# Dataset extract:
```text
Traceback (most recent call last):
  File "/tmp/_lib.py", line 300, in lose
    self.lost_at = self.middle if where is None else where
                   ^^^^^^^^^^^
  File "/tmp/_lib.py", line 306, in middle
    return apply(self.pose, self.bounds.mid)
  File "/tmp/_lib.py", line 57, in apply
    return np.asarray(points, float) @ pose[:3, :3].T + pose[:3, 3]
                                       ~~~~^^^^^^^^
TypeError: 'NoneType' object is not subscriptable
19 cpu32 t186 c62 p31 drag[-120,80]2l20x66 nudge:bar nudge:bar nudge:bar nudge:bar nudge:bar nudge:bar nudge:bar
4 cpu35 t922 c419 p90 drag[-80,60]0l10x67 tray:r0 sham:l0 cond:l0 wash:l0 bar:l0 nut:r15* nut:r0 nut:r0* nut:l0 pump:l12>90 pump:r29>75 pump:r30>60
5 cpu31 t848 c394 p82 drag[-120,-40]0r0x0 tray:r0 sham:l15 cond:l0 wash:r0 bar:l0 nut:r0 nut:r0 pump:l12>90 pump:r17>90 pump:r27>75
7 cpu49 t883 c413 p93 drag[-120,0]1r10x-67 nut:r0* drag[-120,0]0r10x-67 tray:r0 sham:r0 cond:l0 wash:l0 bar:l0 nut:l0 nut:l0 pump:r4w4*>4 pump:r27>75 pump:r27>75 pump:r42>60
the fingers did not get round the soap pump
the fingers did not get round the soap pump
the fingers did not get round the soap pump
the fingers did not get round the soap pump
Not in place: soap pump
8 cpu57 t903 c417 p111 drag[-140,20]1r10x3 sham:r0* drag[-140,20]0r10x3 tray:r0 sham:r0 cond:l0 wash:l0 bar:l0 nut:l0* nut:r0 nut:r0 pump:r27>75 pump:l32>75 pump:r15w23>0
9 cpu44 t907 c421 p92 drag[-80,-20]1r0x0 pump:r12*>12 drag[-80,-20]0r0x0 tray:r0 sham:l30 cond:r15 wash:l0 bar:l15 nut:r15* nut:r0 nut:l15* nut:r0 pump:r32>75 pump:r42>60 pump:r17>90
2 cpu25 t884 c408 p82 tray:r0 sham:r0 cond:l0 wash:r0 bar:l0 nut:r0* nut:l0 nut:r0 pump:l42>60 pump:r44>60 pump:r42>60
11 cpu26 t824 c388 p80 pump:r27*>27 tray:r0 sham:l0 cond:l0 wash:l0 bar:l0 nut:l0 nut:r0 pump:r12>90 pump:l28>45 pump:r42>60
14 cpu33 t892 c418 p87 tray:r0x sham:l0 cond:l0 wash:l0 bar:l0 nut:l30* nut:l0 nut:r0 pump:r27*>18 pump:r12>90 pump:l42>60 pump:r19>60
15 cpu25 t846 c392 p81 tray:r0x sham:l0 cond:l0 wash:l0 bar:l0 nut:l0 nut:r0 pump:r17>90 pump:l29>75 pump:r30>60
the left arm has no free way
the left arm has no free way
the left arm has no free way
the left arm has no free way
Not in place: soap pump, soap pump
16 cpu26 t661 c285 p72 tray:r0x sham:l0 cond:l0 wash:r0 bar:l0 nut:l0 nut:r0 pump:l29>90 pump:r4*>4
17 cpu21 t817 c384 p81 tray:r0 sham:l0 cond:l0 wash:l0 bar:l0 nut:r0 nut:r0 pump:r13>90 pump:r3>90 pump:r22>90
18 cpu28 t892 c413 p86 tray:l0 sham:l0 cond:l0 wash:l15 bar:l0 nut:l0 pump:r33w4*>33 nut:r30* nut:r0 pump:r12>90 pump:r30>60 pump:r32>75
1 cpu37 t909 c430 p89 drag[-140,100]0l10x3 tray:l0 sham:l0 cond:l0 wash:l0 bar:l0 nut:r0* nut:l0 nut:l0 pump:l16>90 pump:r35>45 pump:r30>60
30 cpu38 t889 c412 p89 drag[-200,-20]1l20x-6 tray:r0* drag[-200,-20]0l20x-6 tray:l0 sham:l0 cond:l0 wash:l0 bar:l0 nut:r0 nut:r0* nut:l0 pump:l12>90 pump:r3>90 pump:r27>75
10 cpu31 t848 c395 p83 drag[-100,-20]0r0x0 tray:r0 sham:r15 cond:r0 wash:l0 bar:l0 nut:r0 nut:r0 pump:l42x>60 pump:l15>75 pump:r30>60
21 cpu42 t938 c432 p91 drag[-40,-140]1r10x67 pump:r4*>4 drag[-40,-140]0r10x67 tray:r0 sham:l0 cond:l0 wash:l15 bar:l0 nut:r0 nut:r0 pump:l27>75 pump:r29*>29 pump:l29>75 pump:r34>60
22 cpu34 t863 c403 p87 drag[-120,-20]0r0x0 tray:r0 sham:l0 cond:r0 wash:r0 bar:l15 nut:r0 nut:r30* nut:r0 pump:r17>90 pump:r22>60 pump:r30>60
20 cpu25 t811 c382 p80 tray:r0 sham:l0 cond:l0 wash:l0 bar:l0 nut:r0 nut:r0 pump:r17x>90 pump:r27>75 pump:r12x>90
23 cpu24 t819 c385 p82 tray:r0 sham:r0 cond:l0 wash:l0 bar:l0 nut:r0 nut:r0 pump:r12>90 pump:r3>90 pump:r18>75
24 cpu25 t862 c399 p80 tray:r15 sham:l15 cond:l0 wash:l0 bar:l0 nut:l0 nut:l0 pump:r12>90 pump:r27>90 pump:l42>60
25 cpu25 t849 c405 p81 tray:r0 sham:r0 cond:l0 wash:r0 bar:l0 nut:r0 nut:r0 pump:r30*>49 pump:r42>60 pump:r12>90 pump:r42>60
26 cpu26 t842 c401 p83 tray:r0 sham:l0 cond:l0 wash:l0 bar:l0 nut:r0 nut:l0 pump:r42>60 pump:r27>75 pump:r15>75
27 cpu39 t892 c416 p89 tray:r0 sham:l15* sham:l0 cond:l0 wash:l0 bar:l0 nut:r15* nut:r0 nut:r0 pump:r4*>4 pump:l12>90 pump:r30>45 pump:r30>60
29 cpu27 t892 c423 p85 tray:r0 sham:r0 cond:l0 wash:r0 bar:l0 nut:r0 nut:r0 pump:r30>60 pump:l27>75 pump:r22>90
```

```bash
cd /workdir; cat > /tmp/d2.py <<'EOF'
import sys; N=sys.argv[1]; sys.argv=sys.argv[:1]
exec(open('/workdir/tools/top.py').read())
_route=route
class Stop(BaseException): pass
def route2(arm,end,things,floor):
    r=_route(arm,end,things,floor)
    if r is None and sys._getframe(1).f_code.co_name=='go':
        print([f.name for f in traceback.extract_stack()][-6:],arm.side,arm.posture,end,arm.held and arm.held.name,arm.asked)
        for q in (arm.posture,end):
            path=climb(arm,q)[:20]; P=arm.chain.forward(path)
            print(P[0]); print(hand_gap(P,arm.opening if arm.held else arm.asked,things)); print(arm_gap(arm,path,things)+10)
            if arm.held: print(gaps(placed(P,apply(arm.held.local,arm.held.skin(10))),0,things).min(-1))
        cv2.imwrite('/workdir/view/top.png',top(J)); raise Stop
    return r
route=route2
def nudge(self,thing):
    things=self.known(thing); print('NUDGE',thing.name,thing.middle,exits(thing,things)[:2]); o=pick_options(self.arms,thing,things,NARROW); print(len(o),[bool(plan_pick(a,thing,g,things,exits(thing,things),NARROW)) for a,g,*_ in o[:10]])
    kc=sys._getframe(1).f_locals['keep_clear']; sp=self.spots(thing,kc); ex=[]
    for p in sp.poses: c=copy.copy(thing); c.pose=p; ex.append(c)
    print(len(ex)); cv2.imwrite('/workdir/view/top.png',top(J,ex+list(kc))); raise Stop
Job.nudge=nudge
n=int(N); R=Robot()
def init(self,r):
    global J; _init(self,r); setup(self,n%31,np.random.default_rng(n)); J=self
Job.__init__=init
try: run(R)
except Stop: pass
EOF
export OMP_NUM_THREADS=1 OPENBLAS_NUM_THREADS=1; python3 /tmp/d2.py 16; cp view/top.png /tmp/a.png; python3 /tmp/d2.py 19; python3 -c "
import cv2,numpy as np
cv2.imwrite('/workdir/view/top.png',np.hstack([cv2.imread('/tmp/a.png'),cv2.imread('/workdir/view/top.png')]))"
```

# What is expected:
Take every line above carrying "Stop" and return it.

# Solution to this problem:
class Stop(BaseException): pass
        cv2.imwrite('/workdir/view/top.png',top(J)); raise Stop
    print(len(ex)); cv2.imwrite('/workdir/view/top.png',top(J,ex+list(kc))); raise Stop
except Stop: pass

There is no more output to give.